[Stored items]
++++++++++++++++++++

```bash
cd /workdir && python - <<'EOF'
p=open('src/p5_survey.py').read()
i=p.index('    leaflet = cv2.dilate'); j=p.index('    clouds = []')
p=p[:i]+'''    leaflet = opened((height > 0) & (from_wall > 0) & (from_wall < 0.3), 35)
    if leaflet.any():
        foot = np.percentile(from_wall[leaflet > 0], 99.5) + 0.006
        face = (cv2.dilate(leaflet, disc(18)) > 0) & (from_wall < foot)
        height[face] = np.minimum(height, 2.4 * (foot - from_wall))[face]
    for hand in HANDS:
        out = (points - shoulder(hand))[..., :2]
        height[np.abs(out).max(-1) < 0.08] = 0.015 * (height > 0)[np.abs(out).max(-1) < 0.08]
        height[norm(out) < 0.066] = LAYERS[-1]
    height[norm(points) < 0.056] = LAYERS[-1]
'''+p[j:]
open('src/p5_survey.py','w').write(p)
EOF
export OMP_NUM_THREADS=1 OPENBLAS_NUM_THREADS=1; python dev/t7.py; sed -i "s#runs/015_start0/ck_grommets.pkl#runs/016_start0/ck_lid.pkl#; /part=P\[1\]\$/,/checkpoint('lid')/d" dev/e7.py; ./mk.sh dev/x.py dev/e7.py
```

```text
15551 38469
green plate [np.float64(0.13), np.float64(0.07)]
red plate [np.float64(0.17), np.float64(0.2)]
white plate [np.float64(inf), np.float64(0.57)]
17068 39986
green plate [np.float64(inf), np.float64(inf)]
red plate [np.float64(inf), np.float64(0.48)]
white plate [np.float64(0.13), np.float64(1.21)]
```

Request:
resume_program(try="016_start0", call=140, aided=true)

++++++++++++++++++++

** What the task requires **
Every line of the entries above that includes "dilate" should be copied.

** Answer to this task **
i=p.index('    leaflet = cv2.dilate'); j=p.index('    clouds = []')
        face = (cv2.dilate(leaflet, disc(18)) > 0) & (from_wall < foot)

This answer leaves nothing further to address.